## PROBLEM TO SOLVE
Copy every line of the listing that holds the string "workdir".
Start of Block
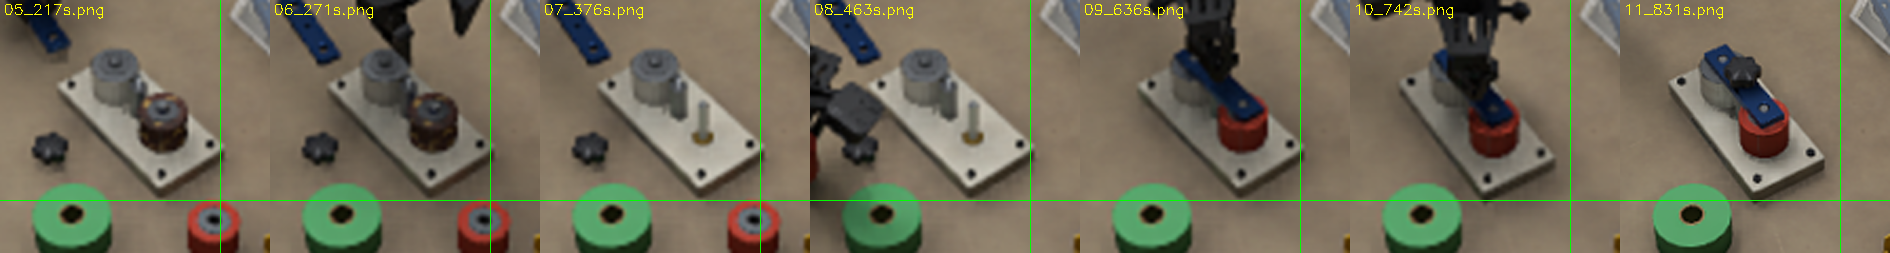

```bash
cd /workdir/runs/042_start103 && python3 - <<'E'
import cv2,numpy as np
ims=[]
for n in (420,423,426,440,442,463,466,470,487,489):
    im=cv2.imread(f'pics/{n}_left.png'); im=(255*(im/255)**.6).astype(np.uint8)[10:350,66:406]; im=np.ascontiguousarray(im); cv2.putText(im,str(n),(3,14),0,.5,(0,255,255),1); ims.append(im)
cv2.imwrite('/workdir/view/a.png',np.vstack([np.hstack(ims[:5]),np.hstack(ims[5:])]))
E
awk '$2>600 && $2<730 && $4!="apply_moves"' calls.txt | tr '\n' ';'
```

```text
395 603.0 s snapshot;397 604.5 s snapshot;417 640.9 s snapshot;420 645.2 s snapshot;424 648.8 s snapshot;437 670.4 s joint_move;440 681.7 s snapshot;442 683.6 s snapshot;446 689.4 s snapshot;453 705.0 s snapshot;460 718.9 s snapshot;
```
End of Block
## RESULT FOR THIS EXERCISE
cd /workdir/runs/042_start103 && python3 - <<'E'
cv2.imwrite('/workdir/view/a.png',np.vstack([np.hstack(ims[:5]),np.hstack(ims[5:])]))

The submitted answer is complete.